Fucosidosis—Clinical Manifestation, Long-Term Outcomes, and Genetic Profile—Review and Case Series
Round 1
Reviewer 1 Report
The authors Stepien Ciara and Jezela-Stanek present a complete and interesting review of fucosidosis.
Fucosidosis is an extremely rare disease and I have to admit that I haven't seen any patient with fucosidosis.
The manuscript is quite complete.
My only comments refer to the introduction that I found not very clear: Lines 31 -33 need to be clarified. Authors do not explicit clearly the role of fucosidase. The lines 31-33 are confusing and may be replaced later.
The manuscript is very interesting and give a complete overview of the disease.
Author Response
The authors Stepien Ciara and Jezela-Stanek present a complete and interesting review of fucosidosis.
Fucosidosis is an extremely rare disease and I have to admit that I haven't seen any patient with fucosidosis.
The manuscript is quite complete.
My only comments refer to the introduction that I found not very clear: Lines 31 -33 need to be clarified. Authors do not explicit clearly the role of fucosidase. The lines 31-33 are confusing and may be replaced later.
RESPONSE: It has now been clarified and a sentence was added:
‘As a result of the hydrolytic enzyme deficiency, incomplete catabolism of N- and O-glycosylproteins results in the accumulation …’
The manuscript is very interesting and give a complete overview of the disease.
RESPONSE: Thank you
Reviewer 2 Report
This is a detailed review of an ultra-rare disease, fucosidosis.

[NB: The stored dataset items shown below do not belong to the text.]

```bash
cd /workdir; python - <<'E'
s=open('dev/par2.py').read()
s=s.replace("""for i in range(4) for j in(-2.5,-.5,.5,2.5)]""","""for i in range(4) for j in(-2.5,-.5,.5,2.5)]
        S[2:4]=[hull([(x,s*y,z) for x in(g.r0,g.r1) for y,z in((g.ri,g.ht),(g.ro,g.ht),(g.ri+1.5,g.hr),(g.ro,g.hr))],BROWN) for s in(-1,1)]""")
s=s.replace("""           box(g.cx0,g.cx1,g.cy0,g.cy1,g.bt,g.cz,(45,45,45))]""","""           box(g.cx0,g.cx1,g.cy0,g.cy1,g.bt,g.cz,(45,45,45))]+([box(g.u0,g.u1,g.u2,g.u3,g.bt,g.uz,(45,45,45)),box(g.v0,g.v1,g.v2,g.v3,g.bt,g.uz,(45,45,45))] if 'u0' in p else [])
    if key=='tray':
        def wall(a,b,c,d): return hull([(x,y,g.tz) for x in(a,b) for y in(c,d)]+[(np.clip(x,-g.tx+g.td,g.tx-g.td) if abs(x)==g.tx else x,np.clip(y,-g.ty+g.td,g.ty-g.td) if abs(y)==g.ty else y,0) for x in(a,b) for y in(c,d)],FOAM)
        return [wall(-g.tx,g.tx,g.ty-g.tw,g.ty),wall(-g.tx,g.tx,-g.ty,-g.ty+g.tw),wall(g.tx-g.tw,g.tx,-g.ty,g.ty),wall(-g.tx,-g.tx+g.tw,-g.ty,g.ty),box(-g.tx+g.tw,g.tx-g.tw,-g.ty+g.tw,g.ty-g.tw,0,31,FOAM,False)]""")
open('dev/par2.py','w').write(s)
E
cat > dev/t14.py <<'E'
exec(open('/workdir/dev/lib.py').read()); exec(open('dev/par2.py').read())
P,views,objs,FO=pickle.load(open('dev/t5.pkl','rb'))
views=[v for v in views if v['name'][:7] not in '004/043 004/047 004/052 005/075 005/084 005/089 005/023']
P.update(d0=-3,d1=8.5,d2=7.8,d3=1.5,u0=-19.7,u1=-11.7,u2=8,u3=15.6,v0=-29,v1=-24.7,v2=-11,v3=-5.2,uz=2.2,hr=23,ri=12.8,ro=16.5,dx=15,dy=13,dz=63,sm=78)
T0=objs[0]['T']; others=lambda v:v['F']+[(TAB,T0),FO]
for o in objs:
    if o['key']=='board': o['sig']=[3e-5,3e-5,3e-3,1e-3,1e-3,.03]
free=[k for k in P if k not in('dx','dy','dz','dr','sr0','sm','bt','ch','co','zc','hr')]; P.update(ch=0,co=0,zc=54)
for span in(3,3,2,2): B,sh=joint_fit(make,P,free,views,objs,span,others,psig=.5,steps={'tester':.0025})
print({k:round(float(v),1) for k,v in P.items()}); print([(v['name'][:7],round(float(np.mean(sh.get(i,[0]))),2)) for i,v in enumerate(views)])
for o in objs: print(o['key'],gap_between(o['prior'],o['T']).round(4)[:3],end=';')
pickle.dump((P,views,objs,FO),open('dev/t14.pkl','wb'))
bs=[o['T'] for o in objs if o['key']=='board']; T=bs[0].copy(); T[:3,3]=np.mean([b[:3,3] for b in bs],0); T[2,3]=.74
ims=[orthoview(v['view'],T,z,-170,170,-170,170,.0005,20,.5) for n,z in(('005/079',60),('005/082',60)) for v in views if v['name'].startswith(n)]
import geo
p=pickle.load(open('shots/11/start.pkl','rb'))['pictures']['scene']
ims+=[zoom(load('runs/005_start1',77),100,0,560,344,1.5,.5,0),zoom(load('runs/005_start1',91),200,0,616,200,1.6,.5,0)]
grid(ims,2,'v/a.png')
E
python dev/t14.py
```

Some considerations:
- You say in abstract: Fucosidosis is a lysosomal storage disease (LSD) is a neurodegenerative disorder which 13 progresses inexorably. But this is not well expressed, it should be reviewed
- t is also said: Only 36 pathogenic variants in the FUCA1 gene are associated with fucosidosis. this is not correct, it must be said at the current time or date
- It would also be positive to comment on the abstract about the genotype-phenotype relationship
- Some reference number like number 4 is not well expressed
Author Response
This is a detailed review of an ultra-rare disease, fucosidosis. Some considerations:
- You say in abstract: Fucosidosis is a lysosomal storage disease (LSD) is a neurodegenerative disorder which 13 progresses inexorably. But this is not well expressed, it should be reviewed
RESPONSE: It has now been corrected to:
‘Fucosidosis is a neurodegenerative disorder which progresses inexorably’.
- It is also said: Only 36 pathogenic variants in the FUCA1 gene are associated with fucosidosis. this is not correct, it must be said at the current time or date
RESPONSE: It is correct and it is further explained in line 75-76:
‘Only 36 pathogenic variants in the FUCA1 gene reported in HGMD are associated with fucosidosis, so far (www.hgmd.cf.ac.uk ; updated November 10, 2020) [25] (Table 1).’
- It would also be positive to comment on the abstract about the genotype-phenotype relationship
RESPONSE: The sentence has been added in the abstract:
‘The genotype-phenotype correlation has not been well defined.’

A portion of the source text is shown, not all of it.